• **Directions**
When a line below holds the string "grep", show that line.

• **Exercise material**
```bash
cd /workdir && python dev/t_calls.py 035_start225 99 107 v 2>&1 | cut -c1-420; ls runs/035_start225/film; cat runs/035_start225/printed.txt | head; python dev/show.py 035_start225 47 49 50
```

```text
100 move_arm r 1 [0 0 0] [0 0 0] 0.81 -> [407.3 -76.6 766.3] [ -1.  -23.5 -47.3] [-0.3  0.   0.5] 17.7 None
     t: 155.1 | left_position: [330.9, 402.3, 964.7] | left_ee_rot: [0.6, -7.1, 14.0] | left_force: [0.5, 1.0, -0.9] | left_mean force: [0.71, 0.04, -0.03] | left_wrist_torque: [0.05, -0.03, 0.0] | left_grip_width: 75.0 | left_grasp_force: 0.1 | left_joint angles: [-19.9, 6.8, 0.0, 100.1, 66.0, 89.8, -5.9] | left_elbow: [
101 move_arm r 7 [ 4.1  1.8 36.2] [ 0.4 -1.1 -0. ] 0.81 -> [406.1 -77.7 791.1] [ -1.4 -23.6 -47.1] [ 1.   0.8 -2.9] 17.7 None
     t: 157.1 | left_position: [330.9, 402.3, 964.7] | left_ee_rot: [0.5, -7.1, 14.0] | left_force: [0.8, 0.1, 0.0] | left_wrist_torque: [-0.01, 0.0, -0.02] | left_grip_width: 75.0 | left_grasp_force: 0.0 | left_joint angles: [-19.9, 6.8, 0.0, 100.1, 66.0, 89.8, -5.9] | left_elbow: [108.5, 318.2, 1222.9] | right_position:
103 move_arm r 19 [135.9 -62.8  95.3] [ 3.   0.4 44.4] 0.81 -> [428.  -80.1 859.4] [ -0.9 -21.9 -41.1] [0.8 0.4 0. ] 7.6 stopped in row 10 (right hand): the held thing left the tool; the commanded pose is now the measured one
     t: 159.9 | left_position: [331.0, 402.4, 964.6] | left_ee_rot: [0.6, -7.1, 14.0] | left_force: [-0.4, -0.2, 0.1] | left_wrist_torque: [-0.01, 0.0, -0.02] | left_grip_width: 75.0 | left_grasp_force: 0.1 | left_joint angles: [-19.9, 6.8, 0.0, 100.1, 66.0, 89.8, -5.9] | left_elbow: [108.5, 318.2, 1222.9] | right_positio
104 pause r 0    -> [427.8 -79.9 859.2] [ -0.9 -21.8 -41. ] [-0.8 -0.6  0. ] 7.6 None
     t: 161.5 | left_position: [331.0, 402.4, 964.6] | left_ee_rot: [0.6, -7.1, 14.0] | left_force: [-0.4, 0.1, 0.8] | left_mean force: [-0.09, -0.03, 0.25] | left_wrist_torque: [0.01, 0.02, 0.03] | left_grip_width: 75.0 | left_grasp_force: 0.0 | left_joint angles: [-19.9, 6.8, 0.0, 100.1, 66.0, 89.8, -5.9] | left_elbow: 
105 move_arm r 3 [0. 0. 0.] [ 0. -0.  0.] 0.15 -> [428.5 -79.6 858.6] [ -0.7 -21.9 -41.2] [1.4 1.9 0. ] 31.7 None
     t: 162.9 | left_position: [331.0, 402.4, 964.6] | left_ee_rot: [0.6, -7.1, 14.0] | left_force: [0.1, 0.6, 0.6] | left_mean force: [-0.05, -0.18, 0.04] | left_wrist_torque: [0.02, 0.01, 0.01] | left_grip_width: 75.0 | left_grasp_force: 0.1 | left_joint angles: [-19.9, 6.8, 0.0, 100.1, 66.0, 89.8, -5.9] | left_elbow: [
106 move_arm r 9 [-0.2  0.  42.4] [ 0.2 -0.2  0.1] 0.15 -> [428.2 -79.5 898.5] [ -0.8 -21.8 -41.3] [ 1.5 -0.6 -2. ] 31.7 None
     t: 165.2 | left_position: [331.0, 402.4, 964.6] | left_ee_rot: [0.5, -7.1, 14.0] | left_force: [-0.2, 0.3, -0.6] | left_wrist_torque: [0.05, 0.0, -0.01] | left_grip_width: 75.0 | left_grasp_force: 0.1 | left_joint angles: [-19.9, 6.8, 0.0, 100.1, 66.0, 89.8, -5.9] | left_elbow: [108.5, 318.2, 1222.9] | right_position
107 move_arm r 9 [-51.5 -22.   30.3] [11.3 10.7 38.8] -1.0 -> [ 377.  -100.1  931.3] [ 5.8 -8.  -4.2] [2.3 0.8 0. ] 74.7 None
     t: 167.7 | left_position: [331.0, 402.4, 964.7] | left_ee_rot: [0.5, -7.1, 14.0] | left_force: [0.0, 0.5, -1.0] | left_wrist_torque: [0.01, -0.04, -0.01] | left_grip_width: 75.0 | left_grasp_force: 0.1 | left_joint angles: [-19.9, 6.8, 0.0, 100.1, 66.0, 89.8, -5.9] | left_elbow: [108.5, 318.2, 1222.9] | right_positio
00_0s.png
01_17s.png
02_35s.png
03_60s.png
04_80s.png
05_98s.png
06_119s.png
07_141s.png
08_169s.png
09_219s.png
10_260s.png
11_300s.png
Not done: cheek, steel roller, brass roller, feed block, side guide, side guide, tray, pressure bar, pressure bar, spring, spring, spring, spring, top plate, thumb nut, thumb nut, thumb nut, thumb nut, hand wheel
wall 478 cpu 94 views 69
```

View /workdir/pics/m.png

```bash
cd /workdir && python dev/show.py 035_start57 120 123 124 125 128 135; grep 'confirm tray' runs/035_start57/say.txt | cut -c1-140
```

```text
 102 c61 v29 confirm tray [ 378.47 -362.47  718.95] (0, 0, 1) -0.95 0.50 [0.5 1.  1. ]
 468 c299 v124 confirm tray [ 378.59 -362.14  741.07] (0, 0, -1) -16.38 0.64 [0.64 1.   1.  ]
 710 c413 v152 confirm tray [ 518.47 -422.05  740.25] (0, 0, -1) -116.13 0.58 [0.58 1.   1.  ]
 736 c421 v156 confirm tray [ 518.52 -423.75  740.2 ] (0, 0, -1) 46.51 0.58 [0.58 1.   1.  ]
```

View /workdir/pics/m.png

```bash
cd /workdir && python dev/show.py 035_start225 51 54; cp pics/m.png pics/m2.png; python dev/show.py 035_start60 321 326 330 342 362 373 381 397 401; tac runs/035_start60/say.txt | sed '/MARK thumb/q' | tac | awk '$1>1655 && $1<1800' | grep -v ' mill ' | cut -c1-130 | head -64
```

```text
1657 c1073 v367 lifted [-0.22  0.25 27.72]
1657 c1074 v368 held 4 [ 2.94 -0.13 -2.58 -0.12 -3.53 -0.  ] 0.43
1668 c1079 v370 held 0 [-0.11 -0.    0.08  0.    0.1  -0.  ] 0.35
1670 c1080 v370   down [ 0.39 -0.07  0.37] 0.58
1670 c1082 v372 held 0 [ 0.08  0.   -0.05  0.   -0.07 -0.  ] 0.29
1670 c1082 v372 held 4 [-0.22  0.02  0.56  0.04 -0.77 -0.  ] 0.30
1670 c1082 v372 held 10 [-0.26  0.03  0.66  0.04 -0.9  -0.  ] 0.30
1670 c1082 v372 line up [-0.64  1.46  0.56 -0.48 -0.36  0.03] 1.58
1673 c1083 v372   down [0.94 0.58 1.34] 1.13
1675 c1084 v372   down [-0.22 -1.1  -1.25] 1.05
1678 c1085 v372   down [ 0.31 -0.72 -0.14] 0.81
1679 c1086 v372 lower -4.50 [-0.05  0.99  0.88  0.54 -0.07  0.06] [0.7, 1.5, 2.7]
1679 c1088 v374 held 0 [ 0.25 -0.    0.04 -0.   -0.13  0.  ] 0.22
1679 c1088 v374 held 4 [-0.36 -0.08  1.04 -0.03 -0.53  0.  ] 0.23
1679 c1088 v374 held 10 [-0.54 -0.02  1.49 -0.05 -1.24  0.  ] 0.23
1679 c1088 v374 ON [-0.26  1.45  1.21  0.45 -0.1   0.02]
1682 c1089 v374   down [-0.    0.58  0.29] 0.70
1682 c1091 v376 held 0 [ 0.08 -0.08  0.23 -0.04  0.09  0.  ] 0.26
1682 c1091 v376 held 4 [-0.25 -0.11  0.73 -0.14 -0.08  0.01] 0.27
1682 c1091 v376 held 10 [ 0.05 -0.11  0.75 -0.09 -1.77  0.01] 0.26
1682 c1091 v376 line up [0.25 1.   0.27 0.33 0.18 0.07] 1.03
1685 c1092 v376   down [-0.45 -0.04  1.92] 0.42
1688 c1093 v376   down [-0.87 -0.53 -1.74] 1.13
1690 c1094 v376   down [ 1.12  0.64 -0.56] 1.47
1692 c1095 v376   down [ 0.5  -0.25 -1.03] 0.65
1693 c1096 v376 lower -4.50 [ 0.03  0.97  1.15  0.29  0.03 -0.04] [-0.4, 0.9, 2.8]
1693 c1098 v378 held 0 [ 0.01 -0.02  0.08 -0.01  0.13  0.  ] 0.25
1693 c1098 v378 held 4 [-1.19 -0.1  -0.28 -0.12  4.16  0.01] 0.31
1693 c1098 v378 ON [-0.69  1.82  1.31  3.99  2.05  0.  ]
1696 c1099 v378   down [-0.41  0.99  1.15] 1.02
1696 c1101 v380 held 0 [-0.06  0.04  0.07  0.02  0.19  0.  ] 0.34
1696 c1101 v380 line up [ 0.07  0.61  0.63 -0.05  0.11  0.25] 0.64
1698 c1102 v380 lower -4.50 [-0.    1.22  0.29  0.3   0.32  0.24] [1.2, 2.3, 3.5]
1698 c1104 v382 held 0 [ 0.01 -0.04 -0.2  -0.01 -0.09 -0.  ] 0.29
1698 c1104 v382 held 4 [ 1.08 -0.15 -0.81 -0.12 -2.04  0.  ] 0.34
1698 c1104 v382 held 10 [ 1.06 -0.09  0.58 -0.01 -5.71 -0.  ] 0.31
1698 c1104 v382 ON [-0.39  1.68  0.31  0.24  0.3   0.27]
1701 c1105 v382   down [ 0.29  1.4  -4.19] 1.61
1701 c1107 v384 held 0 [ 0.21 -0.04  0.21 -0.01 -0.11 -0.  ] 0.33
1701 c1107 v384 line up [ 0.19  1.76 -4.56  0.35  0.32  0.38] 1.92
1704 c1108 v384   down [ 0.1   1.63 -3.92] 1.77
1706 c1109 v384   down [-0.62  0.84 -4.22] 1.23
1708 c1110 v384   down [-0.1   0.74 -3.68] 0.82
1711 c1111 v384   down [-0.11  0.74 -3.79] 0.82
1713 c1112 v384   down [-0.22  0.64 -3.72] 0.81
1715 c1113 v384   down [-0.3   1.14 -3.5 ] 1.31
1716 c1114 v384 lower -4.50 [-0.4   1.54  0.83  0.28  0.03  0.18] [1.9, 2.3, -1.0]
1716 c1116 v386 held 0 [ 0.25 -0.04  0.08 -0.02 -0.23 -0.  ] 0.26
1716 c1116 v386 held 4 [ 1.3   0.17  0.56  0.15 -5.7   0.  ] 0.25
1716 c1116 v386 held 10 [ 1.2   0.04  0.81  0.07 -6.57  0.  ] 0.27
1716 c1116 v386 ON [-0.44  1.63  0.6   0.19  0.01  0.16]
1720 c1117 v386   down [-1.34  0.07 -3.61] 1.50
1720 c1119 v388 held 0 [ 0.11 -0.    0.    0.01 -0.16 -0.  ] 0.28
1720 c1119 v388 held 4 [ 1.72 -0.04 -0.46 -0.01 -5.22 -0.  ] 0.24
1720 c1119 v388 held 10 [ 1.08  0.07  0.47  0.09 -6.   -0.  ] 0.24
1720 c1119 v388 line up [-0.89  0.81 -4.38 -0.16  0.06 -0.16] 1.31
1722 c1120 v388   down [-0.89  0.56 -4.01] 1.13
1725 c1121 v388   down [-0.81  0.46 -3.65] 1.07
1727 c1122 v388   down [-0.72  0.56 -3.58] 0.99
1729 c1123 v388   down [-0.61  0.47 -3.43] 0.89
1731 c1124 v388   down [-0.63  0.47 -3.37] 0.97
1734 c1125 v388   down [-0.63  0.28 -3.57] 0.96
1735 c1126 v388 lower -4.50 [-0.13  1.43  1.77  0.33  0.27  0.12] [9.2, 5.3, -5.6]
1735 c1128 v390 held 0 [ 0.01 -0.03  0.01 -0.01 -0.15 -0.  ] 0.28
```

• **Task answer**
cd /workdir && python dev/show.py 035_start57 120 123 124 125 128 135; grep 'confirm tray' runs/035_start57/say.txt | cut -c1-140
cd /workdir && python dev/show.py 035_start225 51 54; cp pics/m.png pics/m2.png; python dev/show.py 035_start60 321 326 330 342 362 373 381 397 401; tac runs/035_start60/say.txt | sed '/MARK thumb/q' | tac | awk '$1>1655 && $1<1800' | grep -v ' mill ' | cut -c1-130 | head -64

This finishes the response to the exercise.